A hatter, well that's the poor sop who used to make hats, felt hats, specifically. The best sorts of felt hats required fur from beaver or rabbit pelts. And, of course, the fur from the pelts need processing in order to become a hat. By processing, of course we mean the addition of some kind of unfriendly chemicals. (Are there any other kind of chemicals, but the unfriendly kind, i ask you, dear reader?) Mercury applied to the fur made it rougher, matted ~ you know, to harden the fur so the hatter could shape it, iron it, steam it into its finished form, usually a top hat.
Hatters typically worked in poorly ventilated areas, and so the fumes from the mercury compound literally went to their heads. Ahhh, the pleasantries of mercury poisoning: brain damage ... kidney damage ... a painful death, sooner rather than later. What does that look and feel like?

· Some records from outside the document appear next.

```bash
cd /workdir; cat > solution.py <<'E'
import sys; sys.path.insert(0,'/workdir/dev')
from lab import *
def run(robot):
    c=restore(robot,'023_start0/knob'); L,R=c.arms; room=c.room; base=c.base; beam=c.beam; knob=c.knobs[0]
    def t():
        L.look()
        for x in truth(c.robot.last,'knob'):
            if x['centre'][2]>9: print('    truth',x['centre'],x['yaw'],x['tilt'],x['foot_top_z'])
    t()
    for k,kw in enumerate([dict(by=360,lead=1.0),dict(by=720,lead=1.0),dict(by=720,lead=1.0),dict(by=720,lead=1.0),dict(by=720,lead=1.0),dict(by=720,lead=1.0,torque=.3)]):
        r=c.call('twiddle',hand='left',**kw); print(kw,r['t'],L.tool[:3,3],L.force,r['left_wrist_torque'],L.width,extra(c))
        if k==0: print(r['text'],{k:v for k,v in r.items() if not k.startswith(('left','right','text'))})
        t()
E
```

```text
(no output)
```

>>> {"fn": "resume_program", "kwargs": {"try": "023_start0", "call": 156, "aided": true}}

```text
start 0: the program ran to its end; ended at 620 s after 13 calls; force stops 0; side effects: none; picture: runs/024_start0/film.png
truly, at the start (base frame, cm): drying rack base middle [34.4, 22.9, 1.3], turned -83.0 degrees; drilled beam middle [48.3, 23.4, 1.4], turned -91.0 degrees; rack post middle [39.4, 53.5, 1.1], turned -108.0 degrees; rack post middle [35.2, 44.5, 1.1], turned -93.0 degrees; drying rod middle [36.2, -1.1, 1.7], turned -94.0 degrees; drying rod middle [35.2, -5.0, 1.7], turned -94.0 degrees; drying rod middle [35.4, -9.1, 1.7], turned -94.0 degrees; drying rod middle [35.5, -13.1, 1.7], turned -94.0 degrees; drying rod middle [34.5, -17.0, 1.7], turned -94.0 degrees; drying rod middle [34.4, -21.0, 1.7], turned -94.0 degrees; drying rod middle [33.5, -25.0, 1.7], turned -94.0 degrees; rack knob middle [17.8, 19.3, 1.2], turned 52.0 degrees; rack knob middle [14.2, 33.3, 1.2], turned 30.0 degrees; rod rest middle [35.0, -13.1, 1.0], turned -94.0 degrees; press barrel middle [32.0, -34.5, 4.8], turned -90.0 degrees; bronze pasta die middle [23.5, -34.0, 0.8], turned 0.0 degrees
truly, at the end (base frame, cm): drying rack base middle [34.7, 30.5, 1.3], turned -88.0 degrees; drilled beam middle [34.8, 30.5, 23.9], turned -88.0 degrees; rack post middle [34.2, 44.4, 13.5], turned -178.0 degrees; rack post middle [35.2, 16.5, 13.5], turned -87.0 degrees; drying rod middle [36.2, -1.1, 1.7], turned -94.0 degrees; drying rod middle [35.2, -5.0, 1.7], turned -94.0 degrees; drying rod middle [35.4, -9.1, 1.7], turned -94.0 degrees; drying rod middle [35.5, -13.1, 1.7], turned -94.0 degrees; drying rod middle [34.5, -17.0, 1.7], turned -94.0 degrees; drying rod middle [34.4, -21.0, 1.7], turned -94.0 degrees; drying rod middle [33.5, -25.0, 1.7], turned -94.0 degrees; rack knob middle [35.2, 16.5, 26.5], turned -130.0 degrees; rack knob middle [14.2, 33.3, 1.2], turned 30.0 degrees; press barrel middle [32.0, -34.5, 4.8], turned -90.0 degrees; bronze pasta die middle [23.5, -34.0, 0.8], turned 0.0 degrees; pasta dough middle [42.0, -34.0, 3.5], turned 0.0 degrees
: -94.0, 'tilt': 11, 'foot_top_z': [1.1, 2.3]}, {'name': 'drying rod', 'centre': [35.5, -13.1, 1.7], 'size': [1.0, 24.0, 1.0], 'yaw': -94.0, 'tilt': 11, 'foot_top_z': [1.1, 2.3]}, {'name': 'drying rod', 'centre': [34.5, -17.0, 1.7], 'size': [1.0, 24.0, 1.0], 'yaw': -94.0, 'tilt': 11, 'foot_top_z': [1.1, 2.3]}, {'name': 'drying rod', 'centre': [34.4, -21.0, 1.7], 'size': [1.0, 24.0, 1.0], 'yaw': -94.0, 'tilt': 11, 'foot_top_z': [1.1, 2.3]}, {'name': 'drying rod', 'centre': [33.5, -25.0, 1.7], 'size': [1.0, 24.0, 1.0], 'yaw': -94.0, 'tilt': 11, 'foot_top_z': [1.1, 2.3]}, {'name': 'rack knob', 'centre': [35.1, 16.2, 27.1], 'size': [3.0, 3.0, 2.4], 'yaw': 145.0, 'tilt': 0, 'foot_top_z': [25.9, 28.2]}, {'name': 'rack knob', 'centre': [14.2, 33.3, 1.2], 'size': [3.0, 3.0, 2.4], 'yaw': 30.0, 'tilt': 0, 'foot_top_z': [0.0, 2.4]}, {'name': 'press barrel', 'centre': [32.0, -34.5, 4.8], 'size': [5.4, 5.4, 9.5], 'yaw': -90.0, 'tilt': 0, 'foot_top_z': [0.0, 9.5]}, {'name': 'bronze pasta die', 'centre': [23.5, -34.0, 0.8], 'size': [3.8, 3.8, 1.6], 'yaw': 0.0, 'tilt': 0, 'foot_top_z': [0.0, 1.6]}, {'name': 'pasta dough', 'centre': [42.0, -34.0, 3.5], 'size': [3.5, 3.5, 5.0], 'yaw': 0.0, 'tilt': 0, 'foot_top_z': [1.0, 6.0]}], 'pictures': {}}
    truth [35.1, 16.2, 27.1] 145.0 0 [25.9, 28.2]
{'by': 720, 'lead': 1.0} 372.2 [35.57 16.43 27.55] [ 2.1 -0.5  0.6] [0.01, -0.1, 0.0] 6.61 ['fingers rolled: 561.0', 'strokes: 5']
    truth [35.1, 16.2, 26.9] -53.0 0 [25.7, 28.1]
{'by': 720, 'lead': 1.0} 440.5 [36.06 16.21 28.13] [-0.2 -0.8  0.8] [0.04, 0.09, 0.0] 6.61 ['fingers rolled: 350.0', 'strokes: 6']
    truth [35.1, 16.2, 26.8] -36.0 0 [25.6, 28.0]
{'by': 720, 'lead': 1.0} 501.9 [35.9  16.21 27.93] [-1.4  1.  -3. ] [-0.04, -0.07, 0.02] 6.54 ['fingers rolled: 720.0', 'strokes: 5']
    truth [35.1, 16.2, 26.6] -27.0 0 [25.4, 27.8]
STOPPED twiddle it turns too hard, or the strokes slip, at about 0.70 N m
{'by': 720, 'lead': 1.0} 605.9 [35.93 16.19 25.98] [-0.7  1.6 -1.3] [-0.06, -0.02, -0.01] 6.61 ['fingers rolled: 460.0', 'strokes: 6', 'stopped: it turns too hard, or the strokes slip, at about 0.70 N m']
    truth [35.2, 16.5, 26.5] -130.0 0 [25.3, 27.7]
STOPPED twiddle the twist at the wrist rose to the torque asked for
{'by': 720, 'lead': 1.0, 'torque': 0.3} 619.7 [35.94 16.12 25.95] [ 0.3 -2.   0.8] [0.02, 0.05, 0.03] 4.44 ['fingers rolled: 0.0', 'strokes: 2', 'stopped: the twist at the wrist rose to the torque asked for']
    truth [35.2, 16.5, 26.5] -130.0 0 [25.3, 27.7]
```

Like this ~ yellowing of skin, intense itchiness, loosening of teeth, mouth sores, bleeding gums, loss of co-ordination, slurred speech, and personality changes such as irritability, paranoia, memory loss, depression, anxiety, abdominal cramping, breathing difficulties, cardiac malfunction, muscle cramps. You get the idea, right? Sounds charming, huh? [NOT]
A so, now you know what Mad as a Hatter means. Makes one value sanity, doesn't it? Indeed, it does. It reminds one, too, of the pain of madness. Yes, it hurts when one is mad ... insane ... unstable ... mentally ill. Make no bones about it.
2 comments:
Victorian England was a great place to live - if you were wealthy. Otherwise guess it was more like Dickens' "Hard Times."
Last few decades seems like we've been going back in time...
hi paul ... yes and yes. perhaps its a cycle?